Cancer drug delivered on a MOF
Researchers from the King Abdullah University of Science and Technology (KAUST) have shown how loading a cancer immunotherapy drug onto a metal–organic framework (MOF) improves both its delivery and its sustained release for treating leukaemia. Furthermore, coating the drug-loaded framework with a cancer cell membrane improves targeted delivery to solid tumours. The team’s findings, published in the journal Science Advances, could lead to safer and more reliable cancer immunotherapies.
Cancer immunotherapy involves using drugs that modulate the immune system to make it more effective in attacking tumours. Nivolumab is one such drug, which counteracts a cancer immune evasion strategy that involves expressing PD-L1 molecules that deactivate T cells by blocking the PD-1 molecules on their surfaces.

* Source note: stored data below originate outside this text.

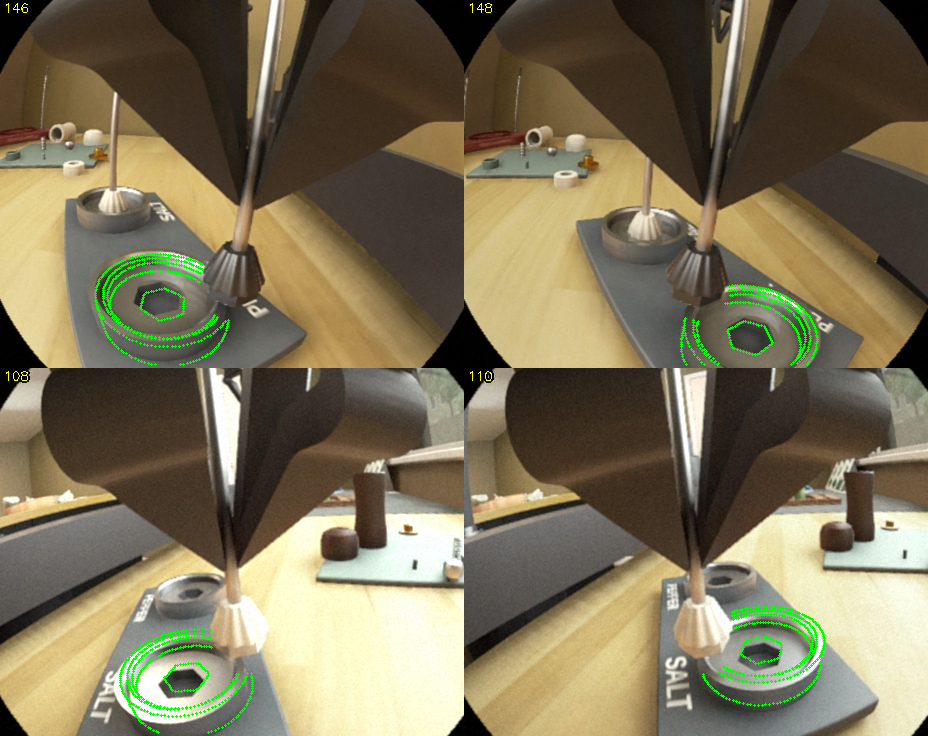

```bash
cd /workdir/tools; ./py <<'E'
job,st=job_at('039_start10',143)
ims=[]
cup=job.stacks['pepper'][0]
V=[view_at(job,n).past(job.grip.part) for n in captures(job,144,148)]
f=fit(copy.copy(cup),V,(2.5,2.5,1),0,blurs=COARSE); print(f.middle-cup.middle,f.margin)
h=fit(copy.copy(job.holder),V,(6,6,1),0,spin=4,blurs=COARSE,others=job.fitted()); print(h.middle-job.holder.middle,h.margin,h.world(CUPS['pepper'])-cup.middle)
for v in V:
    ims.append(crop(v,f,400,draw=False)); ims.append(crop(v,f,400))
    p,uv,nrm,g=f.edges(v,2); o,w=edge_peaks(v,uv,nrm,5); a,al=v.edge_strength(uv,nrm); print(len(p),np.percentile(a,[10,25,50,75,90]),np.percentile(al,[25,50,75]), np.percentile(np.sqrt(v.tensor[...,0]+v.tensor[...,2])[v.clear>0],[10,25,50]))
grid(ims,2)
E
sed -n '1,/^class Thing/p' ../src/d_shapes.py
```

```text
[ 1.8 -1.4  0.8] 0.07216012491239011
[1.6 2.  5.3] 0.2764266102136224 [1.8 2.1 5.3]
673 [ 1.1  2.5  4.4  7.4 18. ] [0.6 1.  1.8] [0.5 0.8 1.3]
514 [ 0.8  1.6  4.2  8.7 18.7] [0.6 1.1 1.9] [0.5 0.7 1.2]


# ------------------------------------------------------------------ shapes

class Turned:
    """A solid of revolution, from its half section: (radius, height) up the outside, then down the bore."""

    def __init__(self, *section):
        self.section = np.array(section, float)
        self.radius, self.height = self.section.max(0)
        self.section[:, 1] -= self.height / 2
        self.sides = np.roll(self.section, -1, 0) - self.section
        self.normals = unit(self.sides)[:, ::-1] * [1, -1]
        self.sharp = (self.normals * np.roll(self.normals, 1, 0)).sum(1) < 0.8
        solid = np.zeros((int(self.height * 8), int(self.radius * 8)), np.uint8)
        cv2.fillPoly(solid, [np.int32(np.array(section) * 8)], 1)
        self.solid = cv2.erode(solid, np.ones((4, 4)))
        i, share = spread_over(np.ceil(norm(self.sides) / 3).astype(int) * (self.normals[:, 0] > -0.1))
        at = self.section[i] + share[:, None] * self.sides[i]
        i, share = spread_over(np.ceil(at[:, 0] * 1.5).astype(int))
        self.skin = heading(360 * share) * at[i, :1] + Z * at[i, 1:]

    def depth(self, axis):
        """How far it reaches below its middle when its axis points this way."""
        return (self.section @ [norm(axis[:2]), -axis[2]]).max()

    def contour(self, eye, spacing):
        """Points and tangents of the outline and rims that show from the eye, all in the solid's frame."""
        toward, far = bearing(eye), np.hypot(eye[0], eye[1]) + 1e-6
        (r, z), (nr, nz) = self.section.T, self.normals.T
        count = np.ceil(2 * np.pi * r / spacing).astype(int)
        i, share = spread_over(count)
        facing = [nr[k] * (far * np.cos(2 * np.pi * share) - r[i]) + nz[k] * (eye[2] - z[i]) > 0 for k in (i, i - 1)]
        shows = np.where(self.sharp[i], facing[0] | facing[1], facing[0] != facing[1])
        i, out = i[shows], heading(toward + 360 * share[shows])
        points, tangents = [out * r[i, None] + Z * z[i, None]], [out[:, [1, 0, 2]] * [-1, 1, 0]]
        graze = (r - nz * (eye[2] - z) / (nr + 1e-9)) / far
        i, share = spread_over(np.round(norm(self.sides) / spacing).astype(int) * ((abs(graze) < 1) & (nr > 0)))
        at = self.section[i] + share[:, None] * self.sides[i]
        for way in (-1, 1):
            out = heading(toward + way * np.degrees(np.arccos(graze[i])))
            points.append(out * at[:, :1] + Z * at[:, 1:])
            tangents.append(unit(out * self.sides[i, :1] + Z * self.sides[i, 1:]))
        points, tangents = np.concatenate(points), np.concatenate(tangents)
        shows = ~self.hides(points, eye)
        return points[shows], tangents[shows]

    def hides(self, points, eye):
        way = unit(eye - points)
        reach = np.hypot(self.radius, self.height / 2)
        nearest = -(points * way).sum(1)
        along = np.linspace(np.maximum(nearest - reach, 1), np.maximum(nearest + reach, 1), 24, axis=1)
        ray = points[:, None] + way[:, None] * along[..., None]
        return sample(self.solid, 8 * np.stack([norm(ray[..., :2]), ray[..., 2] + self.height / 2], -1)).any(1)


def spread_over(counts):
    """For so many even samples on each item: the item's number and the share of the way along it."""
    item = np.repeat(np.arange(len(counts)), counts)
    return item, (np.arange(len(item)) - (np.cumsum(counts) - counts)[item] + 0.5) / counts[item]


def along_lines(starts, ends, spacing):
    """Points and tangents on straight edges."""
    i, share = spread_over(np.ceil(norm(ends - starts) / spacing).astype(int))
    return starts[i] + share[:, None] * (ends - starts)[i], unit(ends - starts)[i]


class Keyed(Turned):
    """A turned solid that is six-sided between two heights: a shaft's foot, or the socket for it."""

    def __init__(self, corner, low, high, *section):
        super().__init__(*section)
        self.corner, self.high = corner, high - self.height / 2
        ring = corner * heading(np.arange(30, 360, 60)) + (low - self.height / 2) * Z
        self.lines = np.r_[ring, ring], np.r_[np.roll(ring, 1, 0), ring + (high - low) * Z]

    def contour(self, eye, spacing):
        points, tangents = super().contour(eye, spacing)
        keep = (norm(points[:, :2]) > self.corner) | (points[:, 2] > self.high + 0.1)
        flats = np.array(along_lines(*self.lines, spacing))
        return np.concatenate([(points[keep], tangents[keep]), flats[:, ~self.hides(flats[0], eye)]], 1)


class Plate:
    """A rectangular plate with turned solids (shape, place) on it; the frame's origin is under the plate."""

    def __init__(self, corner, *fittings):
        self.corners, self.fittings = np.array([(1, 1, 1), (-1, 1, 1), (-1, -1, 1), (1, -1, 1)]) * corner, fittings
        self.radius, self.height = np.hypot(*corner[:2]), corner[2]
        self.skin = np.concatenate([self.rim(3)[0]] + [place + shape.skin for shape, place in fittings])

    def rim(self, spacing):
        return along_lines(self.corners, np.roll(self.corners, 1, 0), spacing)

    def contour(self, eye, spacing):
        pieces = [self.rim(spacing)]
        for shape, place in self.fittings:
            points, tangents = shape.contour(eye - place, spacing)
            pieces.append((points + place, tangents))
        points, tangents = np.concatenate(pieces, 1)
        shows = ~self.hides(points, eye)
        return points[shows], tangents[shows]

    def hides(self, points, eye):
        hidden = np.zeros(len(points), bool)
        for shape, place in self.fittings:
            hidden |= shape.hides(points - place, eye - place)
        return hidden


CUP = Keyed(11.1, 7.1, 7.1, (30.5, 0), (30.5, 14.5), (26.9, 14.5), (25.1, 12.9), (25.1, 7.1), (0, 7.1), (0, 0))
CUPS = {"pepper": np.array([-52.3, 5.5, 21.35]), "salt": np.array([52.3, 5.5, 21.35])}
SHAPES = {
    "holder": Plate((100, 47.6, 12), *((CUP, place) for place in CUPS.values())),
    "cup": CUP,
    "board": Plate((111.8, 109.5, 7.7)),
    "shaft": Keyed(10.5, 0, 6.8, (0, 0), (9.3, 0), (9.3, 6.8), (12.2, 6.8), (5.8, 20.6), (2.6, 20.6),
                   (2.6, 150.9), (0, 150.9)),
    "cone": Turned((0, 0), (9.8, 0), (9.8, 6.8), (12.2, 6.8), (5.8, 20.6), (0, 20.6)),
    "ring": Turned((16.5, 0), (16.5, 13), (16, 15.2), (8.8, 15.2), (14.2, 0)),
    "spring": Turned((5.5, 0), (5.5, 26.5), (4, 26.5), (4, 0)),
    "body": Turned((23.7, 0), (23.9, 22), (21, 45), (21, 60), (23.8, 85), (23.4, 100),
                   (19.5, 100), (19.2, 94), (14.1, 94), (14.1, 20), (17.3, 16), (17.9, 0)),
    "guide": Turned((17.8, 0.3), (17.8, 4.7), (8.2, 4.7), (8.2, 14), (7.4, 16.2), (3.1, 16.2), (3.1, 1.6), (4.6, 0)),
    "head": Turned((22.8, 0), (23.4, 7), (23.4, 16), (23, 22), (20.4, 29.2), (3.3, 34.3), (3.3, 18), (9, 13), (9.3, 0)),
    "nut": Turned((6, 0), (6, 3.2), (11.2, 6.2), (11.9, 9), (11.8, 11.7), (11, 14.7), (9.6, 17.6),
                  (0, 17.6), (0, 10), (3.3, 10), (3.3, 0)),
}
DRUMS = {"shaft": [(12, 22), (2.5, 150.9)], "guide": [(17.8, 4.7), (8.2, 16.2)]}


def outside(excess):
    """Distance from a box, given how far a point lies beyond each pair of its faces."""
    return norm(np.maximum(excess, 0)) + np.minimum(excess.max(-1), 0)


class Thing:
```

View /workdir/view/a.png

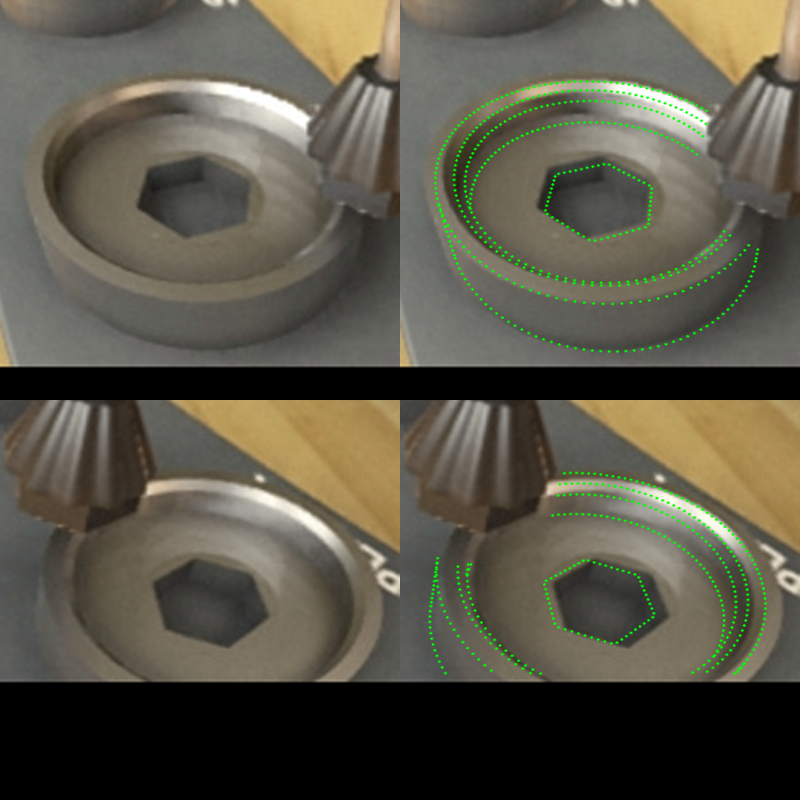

Yet nivolumab, like other ‘immune checkpoint inhibitors’, can cause immune-related adverse effects, where excessive T cell activation leads to an immune response against the recipient’s organs. Scientists are looking for ways to improve the delivery of antibodies like nivolumab so that their release is slow, sustained and targeted, with minimal adverse effects.
KAUST chemist Niveen Khashab and his team worked with a MOF called zeolitic imidazolate (ZIF-8), a crystalline solid formed of zinc ion subunits attached to organic methylimidazole. As explained by Somayah Qutub, a PhD student in Khashab’s group, “ZIF-8 nanoparticles have shown great potential in cancer drug delivery in the last few years. They are composed of zinc ions and imidazole, which are naturally found in the body.” This makes the biocompatible, biodegradable and highly porous nature of ZIF-8 ideal for the safe loading and delivery of drugs like nivolumab.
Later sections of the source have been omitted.